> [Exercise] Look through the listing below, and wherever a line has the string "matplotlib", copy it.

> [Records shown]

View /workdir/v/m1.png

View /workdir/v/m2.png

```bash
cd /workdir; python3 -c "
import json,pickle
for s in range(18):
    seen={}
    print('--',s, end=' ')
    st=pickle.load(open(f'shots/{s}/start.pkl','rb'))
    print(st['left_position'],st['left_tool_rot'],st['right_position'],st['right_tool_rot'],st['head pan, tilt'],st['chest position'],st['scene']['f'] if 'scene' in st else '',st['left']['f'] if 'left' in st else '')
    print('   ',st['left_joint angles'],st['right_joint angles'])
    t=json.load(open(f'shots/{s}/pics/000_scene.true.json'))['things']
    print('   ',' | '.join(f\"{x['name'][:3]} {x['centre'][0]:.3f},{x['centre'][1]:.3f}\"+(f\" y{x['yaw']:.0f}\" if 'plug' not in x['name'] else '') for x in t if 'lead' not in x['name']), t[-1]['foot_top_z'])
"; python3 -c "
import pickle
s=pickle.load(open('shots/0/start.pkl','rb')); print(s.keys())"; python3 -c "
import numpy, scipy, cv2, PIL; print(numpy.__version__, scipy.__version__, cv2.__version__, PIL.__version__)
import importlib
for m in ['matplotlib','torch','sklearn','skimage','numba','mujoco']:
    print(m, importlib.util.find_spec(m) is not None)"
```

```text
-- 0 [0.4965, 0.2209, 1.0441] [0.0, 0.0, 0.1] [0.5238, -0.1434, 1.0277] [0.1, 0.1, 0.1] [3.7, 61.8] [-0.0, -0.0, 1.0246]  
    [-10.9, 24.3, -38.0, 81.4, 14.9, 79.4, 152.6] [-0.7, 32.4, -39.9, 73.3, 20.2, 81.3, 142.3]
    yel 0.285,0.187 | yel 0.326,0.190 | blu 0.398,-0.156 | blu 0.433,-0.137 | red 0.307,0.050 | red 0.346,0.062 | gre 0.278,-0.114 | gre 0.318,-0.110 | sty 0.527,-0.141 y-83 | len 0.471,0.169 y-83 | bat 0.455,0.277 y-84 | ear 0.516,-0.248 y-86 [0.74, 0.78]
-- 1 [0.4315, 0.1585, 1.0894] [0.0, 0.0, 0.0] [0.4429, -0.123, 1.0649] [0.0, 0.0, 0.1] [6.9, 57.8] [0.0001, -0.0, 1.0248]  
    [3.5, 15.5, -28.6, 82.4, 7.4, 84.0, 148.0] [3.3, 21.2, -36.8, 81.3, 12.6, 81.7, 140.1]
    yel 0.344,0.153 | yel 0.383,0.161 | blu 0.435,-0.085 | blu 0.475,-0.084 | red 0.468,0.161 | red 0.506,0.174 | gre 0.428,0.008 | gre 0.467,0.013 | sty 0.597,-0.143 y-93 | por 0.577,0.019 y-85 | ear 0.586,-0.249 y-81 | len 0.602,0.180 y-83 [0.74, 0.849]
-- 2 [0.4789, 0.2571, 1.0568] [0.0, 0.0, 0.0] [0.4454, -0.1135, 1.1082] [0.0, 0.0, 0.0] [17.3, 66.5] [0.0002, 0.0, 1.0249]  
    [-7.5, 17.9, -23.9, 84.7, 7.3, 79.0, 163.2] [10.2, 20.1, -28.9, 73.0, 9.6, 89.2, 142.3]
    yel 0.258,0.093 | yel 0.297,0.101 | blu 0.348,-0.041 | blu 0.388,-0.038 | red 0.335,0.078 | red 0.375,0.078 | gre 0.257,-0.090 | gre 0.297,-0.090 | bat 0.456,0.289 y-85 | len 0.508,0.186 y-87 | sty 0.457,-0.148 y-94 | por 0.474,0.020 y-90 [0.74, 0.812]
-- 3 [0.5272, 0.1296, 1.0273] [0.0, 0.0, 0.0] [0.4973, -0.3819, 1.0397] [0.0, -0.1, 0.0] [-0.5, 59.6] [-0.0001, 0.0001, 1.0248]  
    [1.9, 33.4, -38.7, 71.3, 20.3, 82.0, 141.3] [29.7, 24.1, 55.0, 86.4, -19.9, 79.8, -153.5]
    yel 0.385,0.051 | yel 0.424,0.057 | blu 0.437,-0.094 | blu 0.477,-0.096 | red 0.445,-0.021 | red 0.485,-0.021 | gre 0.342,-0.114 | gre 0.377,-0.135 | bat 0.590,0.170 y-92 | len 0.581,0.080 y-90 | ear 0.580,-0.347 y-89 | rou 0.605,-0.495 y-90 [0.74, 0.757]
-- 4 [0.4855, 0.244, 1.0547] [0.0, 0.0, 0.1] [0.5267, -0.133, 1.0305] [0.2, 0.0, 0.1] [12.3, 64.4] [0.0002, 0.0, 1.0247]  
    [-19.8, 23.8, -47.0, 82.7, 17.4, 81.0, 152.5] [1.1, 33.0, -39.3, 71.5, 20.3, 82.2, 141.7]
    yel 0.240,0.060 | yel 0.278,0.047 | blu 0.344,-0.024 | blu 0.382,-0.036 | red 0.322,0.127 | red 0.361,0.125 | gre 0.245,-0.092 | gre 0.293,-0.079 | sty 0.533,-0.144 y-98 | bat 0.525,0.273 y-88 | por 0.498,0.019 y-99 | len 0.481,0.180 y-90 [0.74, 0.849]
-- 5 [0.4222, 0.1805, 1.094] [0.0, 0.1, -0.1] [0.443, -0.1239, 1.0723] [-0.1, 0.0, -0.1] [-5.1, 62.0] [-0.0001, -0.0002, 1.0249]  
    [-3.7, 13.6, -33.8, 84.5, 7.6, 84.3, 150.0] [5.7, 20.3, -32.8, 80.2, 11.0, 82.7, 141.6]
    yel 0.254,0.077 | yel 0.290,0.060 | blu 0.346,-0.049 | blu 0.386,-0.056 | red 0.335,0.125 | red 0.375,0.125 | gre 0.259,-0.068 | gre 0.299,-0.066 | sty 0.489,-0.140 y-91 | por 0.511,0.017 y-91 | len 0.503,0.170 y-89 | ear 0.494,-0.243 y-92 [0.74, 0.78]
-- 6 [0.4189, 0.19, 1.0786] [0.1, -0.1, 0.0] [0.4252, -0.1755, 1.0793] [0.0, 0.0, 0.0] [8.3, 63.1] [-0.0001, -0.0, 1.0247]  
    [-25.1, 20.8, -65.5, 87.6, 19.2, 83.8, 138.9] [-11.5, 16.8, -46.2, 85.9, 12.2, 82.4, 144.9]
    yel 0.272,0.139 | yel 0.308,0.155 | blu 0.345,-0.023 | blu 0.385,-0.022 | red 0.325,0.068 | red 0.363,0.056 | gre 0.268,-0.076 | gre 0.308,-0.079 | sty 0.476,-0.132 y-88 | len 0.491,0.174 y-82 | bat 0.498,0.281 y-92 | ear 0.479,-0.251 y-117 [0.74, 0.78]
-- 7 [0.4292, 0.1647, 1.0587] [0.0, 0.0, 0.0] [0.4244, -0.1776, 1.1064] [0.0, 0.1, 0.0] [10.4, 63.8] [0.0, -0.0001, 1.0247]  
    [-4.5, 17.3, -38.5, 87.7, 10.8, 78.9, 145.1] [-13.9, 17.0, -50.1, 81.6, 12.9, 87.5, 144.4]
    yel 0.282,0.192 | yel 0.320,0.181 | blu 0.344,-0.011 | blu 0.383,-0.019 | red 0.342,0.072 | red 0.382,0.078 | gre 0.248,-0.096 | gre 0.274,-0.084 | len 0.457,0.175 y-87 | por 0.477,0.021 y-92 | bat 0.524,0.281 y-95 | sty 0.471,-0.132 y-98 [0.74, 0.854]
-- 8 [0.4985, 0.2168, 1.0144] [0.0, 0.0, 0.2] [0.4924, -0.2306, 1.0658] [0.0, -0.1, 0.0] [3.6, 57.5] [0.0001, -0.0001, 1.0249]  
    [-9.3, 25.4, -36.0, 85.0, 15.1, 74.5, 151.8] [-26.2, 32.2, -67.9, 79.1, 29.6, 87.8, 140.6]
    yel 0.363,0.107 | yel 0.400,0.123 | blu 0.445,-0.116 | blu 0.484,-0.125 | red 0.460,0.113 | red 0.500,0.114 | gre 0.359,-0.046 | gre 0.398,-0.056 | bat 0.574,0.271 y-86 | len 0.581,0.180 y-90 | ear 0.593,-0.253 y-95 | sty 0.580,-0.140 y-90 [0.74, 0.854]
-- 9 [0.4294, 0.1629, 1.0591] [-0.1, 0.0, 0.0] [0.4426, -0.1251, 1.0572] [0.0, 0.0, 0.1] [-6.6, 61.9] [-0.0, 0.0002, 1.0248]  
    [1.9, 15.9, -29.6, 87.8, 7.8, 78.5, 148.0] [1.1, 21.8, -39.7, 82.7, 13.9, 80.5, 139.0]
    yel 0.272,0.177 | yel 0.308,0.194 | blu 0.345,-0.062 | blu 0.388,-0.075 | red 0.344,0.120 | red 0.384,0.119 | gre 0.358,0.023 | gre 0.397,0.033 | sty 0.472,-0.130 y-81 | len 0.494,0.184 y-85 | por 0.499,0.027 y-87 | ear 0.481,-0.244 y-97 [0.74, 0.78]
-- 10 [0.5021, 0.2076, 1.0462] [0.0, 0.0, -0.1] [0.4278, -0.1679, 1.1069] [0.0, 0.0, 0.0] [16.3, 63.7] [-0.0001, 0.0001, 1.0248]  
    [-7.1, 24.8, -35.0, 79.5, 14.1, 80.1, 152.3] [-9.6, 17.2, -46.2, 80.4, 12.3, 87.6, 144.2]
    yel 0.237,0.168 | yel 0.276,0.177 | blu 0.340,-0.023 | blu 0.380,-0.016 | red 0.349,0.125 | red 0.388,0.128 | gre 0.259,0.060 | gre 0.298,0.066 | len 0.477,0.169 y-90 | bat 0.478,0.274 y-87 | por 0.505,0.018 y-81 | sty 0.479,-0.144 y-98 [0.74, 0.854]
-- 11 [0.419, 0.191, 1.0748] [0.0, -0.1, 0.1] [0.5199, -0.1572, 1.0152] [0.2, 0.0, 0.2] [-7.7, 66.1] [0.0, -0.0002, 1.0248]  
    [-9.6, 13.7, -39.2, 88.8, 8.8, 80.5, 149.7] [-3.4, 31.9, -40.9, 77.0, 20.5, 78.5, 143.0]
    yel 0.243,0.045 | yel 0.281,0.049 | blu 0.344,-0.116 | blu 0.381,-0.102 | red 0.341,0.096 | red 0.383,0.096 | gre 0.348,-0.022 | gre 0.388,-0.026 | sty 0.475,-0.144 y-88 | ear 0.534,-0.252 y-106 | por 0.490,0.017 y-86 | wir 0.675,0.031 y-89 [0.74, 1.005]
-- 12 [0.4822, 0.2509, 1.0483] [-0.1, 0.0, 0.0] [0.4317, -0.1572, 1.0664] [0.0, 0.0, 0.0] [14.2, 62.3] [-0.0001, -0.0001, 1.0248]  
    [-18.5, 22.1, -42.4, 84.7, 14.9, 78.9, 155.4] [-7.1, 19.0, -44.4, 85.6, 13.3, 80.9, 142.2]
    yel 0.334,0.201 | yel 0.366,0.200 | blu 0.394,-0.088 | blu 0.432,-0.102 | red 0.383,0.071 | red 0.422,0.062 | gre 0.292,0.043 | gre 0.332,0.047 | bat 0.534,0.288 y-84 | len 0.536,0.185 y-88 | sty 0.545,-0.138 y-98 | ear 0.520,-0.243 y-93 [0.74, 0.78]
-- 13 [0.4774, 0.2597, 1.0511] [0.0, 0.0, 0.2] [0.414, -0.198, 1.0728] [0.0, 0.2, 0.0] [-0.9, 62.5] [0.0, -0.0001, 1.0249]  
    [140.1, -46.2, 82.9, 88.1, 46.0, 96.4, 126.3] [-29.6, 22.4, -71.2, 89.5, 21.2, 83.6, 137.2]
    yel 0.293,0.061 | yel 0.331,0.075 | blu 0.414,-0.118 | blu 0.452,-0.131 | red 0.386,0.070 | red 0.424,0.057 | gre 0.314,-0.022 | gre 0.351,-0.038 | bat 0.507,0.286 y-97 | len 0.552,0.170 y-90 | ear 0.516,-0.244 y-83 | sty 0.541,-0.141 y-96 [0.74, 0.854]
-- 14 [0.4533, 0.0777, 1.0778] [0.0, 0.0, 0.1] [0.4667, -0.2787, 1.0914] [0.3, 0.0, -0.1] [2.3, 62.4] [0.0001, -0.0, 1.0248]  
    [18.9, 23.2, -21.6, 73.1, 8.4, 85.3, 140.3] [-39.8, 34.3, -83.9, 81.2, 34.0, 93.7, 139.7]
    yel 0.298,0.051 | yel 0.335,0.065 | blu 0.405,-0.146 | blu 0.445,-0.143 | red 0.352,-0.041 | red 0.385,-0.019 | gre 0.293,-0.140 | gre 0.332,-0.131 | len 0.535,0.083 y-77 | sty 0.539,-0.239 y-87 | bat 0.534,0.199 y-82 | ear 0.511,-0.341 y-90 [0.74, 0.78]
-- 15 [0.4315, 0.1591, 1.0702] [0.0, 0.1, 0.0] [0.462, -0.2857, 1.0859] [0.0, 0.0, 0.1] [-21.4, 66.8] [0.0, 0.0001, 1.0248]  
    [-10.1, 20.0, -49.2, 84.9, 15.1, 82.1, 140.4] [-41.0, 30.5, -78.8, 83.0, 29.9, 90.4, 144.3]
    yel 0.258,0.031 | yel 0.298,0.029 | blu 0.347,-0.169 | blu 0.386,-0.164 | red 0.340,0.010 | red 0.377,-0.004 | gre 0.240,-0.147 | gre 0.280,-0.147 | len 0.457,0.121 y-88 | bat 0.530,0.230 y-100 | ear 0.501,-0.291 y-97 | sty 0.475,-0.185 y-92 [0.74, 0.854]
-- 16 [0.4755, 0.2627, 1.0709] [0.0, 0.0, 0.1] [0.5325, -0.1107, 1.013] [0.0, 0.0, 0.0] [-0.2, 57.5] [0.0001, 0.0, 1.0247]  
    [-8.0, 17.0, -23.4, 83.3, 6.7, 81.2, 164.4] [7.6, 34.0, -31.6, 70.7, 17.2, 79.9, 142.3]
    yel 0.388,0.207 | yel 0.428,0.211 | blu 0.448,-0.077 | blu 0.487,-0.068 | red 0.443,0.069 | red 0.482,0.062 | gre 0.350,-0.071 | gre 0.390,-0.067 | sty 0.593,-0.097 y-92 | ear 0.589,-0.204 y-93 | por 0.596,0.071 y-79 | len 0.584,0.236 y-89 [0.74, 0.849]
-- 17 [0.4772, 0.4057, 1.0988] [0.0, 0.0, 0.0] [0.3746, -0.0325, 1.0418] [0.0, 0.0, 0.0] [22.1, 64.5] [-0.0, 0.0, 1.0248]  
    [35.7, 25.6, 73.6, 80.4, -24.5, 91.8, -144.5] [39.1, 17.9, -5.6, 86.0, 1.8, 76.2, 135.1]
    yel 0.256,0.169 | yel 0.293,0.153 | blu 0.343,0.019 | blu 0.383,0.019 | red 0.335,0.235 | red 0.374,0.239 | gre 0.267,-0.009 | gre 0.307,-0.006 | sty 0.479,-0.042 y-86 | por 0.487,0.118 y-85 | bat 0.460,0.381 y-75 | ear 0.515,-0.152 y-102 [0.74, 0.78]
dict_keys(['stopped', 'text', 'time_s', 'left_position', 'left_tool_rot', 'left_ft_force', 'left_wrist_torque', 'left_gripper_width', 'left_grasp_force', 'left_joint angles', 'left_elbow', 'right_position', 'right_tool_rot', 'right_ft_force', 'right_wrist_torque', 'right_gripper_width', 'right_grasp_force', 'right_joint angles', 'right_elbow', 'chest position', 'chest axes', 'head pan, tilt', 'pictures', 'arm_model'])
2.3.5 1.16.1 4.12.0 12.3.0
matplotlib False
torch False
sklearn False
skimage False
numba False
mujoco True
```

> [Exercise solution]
for m in ['matplotlib','torch','sklearn','skimage','numba','mujoco']:
matplotlib False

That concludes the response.